Lors d’un événement de campagne à Windsor, en Ontario, Mark Carney, ancien gouverneur de la Banque du Canada et de la Banque d’Angleterre, qui est également candidat pour succéder à M. Trudeau, a déclaré avoir parcouru le pays pour rallier du soutien à sa campagne. Il a constaté que l’attitude des Canadiens envers les États-Unis était “d’abord marquée par la confusion et la perplexité.”
Mais de plus en plus, a-t-il ajouté, il y a “un véritable enthousiasme et une énergie pour aller de l’avant selon nos propres termes, parce que nous ne voulons pas nous réveiller chaque matin et devoir consulter les réseaux sociaux pour savoir comment notre pays est affecté.”
“Je me sens vraiment trahi”
La perspective de voir des milliers de travailleurs de l’automobile licenciés si la menace de M. Trump d’un tarif de 25 % est finalement mise en œuvre suscite la peur chez de nombreuses personnes à Windsor, le cœur de l’industrie automobile canadienne, situé juste en face de Détroit.
Et cela a même ébranlé certains Canadiens qui soutenaient autrefois M. Trump — une minorité de la population, selon les sondages.
Joe Butler, un camionneur qui transporte chaque jour des voitures et des camions neufs depuis une usine appartenant au constructeur automobile Stellantis, le plus grand employeur de Windsor, fait partie des nombreux Canadiens ayant des liens familiaux avec les États-Unis.
Ses arrière-grands-parents ont quitté les États-Unis pour s’installer en Alberta, dans l’Ouest canadien, où certains de ses parents éloignés sont encore éleveurs, avant que son grand-père ne déménage vers l’Ontario.
Pendant les vacances scolaires d’été, M. Butler accompagnait son père, camionneur longue distance, lors de ses trajets aux États-Unis.
“En grandissant, j’adorais la culture américaine : les gens, le mode de vie, les paysages”, a déclaré M. Butler, dont le chargement se compose généralement de véhicules assemblés dans les usines Stellantis au Mexique et aux États-Unis.

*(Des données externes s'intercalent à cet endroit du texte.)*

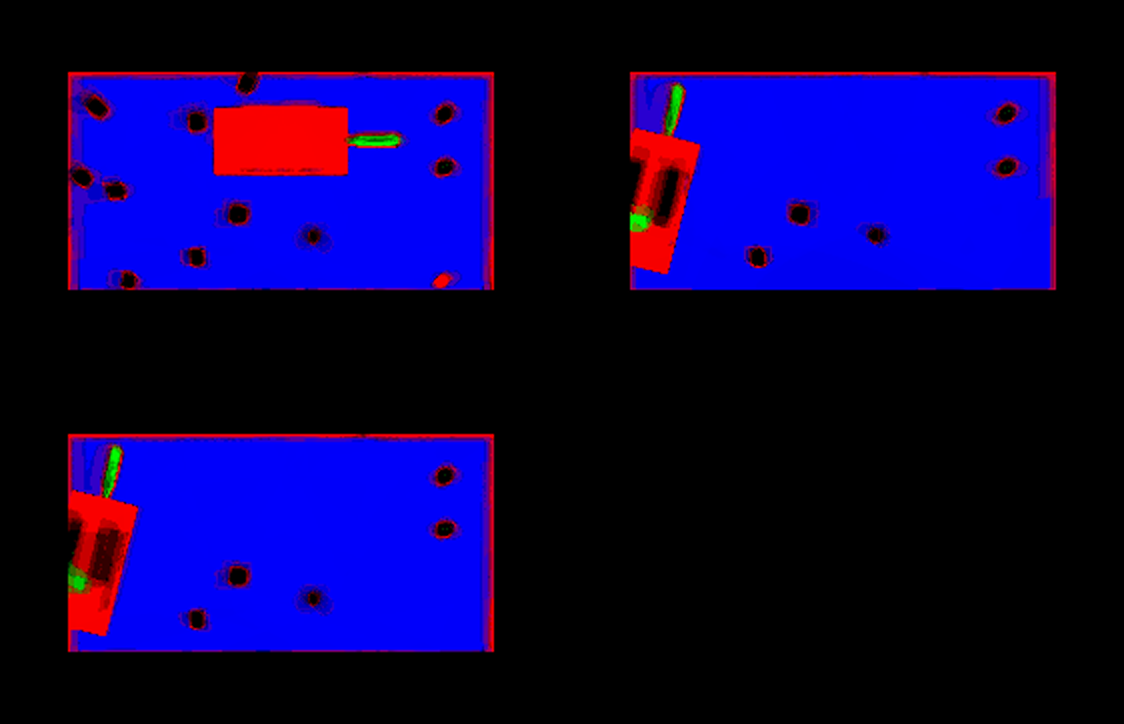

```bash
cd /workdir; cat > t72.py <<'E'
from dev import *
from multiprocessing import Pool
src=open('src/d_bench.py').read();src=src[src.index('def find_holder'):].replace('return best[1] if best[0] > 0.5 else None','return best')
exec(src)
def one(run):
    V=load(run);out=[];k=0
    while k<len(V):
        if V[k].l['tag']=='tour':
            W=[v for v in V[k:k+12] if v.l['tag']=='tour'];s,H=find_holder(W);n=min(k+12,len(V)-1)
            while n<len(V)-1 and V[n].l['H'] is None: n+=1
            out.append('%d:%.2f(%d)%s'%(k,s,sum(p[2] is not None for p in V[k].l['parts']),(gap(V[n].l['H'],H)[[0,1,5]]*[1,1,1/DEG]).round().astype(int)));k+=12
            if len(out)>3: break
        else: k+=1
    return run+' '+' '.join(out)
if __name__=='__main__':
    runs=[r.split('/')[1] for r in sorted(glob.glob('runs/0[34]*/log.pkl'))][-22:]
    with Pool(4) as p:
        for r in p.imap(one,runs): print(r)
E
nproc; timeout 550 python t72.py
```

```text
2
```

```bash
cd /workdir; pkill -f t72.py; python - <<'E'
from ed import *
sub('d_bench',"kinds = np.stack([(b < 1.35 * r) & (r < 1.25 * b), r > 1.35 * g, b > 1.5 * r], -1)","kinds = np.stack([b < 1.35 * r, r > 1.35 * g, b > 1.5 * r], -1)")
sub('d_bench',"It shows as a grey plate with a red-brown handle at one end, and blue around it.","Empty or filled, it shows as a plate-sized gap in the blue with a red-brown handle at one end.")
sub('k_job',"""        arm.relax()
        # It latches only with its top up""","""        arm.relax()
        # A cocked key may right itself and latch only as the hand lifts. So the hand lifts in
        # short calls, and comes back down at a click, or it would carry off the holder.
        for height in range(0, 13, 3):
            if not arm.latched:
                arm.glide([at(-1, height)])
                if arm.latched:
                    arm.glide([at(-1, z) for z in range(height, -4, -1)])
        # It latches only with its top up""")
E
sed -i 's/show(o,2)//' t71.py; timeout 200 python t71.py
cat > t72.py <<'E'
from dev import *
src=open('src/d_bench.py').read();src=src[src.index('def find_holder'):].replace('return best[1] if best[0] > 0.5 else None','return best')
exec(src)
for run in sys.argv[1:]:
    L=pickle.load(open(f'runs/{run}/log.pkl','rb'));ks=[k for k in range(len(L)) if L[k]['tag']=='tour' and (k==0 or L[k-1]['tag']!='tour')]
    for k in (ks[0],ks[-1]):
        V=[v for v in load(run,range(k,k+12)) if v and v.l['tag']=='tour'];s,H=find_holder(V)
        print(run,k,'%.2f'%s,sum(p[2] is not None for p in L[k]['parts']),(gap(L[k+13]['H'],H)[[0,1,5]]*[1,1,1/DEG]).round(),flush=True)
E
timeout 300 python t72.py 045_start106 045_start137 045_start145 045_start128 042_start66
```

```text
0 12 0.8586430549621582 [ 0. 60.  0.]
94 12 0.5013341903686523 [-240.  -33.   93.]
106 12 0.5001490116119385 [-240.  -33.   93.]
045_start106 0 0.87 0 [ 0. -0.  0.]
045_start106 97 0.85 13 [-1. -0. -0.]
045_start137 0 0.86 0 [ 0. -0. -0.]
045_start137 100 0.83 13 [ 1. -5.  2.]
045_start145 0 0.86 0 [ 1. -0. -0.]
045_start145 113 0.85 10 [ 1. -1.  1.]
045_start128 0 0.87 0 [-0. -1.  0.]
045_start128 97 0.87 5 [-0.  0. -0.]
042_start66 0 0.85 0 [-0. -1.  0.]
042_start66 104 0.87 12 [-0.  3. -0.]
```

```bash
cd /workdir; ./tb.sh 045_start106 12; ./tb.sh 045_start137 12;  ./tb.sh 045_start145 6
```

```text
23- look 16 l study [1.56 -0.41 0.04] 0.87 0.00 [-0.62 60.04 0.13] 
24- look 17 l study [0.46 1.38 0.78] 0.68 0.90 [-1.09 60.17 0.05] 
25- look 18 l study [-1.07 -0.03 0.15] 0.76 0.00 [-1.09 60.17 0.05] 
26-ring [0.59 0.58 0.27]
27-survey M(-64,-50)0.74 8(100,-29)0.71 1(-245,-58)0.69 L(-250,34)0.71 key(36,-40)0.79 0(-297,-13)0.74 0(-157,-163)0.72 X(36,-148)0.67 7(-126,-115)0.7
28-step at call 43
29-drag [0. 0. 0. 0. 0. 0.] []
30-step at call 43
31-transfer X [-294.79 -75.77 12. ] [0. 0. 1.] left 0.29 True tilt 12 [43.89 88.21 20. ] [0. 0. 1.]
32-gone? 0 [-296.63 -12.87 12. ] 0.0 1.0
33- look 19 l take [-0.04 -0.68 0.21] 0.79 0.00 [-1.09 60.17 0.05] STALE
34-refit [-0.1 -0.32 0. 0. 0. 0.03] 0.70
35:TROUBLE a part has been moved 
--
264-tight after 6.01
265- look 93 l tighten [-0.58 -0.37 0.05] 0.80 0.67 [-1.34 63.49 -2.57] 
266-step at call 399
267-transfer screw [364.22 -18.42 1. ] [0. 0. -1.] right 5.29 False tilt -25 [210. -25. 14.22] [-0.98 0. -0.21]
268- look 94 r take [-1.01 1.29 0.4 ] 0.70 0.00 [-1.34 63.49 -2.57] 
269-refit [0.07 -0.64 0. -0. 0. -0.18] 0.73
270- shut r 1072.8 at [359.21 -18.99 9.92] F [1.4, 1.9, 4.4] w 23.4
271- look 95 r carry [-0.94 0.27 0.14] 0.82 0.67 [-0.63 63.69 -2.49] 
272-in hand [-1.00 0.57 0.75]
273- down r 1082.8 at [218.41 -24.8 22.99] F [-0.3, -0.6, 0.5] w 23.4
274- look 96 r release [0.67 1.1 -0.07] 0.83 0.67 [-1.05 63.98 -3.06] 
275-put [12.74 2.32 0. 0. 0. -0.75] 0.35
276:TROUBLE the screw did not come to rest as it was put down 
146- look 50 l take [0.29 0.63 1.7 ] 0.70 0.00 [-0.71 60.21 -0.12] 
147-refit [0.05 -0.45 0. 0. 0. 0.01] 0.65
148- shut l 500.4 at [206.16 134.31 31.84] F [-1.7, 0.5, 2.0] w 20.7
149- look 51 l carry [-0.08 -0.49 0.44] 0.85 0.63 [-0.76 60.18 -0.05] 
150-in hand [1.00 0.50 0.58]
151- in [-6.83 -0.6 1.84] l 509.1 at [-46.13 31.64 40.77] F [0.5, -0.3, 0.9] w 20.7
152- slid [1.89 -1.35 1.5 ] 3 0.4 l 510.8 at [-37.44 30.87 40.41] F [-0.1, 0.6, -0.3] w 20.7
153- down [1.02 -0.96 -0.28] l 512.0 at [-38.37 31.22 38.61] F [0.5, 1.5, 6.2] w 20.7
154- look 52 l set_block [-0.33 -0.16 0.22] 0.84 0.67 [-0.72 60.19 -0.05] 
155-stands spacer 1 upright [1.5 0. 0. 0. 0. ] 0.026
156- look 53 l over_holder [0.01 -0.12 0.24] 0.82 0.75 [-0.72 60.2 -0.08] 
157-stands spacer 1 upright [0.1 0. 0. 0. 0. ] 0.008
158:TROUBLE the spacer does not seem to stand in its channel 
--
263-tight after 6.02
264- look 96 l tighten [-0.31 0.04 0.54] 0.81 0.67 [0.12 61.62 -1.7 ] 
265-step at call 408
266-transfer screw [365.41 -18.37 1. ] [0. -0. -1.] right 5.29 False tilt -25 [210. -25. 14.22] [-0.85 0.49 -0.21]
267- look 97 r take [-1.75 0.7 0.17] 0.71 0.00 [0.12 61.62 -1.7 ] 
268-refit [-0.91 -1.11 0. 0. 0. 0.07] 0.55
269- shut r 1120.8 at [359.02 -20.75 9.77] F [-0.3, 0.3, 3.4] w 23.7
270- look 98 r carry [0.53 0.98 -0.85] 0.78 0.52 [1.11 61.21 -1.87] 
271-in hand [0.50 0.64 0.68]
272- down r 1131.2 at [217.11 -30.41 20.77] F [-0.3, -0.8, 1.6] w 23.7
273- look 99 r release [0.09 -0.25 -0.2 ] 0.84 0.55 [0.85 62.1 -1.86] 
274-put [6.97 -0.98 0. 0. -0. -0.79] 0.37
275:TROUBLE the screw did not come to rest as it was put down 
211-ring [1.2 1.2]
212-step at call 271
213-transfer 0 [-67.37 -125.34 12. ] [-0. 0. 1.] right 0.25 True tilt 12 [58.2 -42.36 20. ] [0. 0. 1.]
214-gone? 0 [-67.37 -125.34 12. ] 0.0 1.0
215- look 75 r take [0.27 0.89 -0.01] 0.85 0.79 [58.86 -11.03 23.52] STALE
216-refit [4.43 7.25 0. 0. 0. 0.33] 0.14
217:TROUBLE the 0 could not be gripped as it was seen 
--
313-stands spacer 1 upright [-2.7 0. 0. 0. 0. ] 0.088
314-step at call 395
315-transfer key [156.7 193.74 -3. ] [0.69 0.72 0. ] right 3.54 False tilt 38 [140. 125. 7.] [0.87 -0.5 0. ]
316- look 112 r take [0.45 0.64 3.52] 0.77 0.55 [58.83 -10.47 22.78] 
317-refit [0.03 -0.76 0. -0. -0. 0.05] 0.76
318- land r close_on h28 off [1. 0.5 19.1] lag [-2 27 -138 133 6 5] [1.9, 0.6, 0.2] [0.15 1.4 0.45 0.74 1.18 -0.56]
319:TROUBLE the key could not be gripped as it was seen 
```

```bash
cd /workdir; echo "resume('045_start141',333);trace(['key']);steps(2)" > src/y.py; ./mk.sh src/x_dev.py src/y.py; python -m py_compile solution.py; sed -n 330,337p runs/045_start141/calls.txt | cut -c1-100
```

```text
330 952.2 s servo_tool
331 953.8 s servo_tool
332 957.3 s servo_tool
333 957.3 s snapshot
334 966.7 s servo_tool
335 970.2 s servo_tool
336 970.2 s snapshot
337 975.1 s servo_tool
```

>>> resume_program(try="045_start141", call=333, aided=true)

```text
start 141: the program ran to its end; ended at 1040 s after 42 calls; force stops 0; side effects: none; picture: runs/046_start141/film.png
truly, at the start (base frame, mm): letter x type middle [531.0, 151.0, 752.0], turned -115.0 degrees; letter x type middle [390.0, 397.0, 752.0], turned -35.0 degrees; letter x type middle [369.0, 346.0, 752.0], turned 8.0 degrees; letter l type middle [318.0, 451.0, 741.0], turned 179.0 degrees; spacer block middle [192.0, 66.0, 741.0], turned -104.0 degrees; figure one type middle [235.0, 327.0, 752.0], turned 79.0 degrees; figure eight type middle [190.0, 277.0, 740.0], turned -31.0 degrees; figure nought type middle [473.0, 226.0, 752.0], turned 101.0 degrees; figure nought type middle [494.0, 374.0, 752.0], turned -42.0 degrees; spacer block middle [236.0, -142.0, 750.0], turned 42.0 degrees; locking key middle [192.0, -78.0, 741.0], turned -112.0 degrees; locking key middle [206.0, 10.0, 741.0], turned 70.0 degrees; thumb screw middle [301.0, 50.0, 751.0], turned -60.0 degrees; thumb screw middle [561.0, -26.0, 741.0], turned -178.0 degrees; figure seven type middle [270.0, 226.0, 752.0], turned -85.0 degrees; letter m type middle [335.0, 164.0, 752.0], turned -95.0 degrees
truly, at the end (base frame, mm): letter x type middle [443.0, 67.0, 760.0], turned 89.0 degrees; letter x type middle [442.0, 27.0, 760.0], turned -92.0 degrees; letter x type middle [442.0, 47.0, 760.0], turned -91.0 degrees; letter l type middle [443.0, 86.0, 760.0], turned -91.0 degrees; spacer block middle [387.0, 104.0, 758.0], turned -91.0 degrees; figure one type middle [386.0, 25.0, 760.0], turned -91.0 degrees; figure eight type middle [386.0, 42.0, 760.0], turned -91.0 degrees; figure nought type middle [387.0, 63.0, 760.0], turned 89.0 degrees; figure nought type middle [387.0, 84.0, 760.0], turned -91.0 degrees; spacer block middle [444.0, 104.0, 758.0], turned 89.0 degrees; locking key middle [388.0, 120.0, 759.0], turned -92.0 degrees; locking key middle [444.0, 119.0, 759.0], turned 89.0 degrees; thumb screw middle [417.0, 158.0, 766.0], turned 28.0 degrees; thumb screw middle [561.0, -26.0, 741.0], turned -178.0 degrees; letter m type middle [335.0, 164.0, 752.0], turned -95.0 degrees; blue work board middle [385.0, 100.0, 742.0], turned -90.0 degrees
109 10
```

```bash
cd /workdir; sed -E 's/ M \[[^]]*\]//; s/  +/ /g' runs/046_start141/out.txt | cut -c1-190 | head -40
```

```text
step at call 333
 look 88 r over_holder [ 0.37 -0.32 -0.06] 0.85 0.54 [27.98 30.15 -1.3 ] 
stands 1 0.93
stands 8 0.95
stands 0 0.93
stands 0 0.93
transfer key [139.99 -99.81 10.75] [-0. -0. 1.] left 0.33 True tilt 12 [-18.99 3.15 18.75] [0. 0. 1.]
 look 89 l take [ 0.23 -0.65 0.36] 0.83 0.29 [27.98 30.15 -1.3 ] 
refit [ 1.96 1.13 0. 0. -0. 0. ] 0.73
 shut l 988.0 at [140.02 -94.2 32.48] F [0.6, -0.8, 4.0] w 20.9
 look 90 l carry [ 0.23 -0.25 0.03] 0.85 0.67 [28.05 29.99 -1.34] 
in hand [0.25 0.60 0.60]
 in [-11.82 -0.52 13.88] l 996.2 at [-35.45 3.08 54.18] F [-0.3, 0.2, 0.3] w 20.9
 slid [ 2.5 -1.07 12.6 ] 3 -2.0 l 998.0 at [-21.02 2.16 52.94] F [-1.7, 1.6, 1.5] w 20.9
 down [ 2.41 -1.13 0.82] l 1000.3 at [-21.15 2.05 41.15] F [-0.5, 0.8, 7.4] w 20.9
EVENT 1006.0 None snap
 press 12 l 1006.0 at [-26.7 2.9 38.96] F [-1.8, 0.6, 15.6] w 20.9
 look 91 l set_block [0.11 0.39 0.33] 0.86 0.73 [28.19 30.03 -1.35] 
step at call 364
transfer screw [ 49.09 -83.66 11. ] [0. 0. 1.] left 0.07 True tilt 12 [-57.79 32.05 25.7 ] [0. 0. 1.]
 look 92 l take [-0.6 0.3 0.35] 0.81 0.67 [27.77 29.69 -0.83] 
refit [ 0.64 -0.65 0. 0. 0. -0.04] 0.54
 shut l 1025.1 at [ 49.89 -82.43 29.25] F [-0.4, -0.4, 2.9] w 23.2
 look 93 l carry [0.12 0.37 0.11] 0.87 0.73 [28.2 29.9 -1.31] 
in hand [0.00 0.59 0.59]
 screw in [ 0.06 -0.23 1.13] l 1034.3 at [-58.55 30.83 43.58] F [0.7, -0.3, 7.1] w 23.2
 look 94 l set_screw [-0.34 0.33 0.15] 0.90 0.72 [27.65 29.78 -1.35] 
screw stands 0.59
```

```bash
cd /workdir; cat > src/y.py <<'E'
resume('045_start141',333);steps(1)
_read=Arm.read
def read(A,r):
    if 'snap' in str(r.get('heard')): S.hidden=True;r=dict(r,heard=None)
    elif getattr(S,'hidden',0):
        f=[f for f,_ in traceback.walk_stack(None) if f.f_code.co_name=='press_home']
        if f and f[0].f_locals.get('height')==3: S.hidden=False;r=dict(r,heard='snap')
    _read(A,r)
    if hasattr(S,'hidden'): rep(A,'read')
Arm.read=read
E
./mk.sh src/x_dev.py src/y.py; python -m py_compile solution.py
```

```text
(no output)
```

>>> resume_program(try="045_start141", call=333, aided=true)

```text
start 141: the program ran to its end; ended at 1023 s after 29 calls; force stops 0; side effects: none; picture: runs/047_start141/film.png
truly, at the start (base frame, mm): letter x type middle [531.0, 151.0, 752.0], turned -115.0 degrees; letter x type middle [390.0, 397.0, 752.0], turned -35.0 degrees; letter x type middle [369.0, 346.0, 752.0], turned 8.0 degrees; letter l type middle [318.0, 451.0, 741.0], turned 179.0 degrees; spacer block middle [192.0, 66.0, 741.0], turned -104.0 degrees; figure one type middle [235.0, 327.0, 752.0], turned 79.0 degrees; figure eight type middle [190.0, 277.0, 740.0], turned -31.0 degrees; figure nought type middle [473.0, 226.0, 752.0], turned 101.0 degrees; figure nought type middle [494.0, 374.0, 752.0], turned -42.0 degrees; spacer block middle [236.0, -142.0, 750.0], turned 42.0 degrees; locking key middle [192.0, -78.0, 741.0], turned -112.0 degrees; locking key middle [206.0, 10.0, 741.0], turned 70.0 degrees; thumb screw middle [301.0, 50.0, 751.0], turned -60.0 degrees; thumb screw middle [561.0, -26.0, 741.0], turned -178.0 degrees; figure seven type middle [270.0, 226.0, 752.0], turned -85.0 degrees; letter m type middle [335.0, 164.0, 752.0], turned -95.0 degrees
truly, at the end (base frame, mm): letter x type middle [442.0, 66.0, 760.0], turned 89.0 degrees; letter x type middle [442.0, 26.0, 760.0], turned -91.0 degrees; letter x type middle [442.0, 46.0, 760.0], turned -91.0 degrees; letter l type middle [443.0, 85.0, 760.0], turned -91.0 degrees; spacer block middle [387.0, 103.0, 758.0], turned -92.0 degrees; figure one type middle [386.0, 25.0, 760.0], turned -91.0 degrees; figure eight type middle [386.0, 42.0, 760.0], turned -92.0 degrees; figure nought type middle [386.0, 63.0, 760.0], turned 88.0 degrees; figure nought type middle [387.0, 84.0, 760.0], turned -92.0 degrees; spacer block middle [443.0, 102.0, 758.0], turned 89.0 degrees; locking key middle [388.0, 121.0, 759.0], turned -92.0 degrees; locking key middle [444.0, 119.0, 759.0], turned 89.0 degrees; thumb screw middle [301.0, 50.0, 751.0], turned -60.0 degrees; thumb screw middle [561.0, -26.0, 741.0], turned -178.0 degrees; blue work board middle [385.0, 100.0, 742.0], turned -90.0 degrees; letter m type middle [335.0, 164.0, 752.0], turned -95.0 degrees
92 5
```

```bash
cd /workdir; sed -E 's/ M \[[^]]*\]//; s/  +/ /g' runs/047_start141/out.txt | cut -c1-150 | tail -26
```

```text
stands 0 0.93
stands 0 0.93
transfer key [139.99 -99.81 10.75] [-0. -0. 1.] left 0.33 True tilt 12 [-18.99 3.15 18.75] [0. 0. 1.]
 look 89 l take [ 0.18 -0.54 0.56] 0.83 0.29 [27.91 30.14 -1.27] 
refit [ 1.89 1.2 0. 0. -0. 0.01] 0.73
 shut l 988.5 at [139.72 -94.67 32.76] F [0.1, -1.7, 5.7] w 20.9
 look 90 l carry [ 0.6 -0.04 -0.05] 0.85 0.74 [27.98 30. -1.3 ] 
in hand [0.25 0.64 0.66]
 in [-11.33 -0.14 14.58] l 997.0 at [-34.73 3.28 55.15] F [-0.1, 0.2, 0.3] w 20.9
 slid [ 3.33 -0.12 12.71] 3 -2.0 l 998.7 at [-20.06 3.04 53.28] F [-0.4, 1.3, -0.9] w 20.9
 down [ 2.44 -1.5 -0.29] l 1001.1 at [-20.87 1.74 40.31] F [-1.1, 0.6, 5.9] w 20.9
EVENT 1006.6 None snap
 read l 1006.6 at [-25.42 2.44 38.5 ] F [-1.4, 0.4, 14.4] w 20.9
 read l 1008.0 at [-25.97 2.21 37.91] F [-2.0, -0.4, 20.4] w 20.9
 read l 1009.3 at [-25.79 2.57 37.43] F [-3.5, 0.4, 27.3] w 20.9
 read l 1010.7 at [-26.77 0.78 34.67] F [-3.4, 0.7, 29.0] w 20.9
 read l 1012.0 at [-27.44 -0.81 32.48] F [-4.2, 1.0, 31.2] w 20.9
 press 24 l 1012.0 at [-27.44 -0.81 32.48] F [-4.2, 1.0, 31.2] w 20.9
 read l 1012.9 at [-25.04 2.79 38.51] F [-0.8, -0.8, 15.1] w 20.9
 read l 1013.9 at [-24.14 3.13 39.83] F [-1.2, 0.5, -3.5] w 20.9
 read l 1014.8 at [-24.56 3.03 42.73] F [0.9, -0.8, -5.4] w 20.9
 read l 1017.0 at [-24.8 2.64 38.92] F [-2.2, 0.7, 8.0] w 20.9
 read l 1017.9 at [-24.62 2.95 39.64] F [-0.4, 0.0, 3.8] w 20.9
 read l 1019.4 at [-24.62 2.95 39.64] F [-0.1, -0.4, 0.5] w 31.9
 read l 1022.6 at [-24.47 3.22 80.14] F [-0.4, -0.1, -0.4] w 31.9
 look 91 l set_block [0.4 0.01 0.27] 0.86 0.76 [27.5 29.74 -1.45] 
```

La promesse de M. Trump de reconstruire l’Amérique a trouvé un écho en lui.
“Je le soutenais à 100 % en tant que Canadien”, a affirmé M. Butler.
“Maintenant, je secoue juste la tête et je me demande : où vas-tu ?”, a-t-il déclaré. “Tu viens de nous donner un coup de pied en plein dans les parties. C’est effrayant.”
Si l’industrie automobile s’arrête, M. Butler a une petite entreprise de livraison de bière, de vin et de spiritueux sur laquelle il peut compter pour générer un revenu. Mais, a-t-il ajouté, la plupart de ses amis et membres de sa famille n’ont pas cette option.
M. Butler, qui fait les courses pour sa famille, boycotte désormais les produits fabriqués aux États-Unis. Il veut que le Canada trouve un moyen de réduire au maximum sa dépendance aux États-Unis.
“Je me fiche qu’ils ferment la frontière, nous pouvons vivre par nous-mêmes”, a-t-il affirmé. “J’aime toujours l’Amérique, et mon travail dépend de son économie. Mais maintenant, je me sens vraiment trahi.”